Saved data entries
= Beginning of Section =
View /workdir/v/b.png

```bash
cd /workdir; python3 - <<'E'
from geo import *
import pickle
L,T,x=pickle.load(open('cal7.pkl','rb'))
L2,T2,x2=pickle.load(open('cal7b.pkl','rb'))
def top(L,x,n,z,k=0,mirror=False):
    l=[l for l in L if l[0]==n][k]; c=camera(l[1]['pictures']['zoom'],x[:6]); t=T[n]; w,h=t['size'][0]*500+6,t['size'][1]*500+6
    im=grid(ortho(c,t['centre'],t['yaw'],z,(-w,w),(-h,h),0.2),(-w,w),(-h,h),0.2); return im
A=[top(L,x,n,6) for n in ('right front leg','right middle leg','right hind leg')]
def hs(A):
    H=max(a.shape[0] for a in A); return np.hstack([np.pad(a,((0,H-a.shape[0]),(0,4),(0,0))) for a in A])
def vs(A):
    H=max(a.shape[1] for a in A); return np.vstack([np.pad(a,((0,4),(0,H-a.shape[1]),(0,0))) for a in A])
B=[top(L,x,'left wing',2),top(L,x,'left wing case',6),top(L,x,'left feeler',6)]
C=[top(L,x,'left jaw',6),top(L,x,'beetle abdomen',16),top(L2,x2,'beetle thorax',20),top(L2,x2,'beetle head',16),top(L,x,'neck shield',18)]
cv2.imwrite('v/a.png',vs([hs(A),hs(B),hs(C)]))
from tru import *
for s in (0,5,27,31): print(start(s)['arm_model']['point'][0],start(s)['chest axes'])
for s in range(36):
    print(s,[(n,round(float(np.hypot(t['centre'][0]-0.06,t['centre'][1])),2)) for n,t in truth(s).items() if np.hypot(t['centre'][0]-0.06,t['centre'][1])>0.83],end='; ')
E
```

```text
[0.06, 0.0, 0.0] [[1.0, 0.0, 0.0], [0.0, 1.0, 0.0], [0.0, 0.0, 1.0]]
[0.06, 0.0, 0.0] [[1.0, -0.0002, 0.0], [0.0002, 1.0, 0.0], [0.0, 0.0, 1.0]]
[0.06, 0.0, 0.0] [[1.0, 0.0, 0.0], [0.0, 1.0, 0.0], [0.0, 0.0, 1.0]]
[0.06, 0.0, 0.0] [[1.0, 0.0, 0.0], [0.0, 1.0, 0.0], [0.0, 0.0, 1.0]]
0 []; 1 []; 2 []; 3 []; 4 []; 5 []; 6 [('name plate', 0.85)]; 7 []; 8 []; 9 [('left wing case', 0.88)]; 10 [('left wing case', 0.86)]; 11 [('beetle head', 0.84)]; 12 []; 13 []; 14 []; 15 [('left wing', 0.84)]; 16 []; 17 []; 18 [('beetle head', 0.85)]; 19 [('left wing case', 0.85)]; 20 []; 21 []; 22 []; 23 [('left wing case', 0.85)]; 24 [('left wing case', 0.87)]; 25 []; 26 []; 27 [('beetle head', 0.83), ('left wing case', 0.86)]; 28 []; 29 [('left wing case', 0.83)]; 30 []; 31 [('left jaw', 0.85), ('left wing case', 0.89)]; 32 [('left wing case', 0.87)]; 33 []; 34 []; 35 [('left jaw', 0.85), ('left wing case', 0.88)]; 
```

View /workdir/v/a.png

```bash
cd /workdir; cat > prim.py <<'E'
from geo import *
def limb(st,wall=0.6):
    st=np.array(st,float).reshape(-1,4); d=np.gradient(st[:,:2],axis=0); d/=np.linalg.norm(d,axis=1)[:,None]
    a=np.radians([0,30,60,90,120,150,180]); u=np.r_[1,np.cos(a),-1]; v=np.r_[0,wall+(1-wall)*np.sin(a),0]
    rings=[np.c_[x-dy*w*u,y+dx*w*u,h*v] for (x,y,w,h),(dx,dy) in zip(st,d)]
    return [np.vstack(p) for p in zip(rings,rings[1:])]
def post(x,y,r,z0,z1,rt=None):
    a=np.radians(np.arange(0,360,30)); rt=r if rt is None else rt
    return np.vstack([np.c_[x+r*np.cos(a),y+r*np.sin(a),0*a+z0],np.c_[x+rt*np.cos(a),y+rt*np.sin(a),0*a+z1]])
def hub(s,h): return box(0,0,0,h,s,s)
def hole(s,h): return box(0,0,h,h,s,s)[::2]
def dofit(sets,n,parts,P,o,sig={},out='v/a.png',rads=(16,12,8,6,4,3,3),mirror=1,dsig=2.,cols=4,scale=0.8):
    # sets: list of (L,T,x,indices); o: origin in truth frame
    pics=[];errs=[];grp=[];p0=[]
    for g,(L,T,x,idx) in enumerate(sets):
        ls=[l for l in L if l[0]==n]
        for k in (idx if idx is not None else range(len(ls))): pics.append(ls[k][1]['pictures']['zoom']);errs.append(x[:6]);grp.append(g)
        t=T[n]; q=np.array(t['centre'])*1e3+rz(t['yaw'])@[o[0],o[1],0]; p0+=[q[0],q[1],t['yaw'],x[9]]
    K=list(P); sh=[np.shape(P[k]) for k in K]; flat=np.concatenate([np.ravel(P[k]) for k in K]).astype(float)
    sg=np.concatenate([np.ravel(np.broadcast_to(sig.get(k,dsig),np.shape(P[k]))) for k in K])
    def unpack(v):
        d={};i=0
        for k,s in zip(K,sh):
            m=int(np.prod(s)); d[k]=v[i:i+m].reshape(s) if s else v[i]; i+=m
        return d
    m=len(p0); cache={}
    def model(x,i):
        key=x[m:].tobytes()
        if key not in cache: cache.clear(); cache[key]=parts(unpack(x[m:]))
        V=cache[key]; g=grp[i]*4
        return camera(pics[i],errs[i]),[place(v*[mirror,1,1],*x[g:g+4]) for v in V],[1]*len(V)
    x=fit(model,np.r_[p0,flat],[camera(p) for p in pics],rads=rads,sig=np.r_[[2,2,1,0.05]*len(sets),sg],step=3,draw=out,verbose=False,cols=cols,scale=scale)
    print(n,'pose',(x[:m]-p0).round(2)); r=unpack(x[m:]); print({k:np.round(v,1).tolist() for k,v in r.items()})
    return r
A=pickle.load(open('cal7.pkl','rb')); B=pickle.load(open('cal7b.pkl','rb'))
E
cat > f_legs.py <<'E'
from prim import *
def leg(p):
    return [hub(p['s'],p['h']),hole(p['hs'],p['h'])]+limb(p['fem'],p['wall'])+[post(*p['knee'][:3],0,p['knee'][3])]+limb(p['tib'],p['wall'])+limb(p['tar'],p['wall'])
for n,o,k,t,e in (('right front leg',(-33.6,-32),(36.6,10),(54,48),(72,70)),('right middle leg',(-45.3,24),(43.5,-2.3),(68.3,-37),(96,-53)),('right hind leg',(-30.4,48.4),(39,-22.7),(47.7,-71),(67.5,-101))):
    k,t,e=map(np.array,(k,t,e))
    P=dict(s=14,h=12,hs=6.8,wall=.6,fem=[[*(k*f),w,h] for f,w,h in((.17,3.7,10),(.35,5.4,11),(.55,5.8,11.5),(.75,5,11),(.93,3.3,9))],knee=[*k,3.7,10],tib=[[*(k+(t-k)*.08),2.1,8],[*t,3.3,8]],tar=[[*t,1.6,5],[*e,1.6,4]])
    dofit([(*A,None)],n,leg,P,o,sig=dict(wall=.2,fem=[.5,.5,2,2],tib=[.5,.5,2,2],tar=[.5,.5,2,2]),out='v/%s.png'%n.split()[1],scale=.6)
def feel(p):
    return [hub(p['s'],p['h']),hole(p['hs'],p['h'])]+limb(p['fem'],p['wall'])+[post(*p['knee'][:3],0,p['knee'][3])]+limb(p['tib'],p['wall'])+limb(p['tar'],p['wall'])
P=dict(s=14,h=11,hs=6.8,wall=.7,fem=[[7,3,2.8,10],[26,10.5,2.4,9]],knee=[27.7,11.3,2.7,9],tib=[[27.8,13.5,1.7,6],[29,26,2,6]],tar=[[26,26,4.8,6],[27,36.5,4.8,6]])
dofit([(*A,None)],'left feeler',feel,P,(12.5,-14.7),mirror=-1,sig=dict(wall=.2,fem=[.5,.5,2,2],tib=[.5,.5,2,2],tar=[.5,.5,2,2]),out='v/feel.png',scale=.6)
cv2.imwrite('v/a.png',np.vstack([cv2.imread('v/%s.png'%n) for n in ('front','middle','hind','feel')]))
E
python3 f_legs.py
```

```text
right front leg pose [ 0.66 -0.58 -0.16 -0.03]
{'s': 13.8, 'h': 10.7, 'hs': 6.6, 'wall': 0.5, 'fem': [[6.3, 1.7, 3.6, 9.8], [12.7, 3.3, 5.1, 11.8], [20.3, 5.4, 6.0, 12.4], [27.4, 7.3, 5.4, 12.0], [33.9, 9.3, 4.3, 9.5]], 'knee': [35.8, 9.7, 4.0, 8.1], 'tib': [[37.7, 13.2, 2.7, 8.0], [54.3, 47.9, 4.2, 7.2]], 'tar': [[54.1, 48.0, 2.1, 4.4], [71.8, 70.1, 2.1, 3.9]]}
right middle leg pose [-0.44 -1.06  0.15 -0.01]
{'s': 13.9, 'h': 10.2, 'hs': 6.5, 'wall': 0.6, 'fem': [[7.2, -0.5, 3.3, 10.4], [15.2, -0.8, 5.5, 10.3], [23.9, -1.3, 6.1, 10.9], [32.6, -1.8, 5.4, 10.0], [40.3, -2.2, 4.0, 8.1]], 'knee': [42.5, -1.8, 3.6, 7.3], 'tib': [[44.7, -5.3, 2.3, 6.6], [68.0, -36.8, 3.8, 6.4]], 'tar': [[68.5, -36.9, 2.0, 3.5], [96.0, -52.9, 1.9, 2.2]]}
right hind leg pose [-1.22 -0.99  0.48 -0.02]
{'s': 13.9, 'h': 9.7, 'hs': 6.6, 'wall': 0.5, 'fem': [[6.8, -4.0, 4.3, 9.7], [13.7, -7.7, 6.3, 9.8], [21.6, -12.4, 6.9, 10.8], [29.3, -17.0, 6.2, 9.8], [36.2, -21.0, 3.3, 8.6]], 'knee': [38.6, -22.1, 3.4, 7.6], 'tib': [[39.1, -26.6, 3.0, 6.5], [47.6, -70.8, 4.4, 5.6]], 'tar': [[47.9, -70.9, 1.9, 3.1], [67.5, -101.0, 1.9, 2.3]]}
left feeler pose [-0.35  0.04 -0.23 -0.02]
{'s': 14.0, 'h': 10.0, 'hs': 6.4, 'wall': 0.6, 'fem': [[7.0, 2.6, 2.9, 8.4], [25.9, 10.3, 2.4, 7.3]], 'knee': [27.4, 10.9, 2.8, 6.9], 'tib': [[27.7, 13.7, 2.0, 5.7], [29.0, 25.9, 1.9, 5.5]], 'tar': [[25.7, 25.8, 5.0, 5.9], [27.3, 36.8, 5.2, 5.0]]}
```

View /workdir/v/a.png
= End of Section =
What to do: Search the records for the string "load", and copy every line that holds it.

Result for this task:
L,T,x=pickle.load(open('cal7.pkl','rb'))
L2,T2,x2=pickle.load(open('cal7b.pkl','rb'))
A=pickle.load(open('cal7.pkl','rb')); B=pickle.load(open('cal7b.pkl','rb'))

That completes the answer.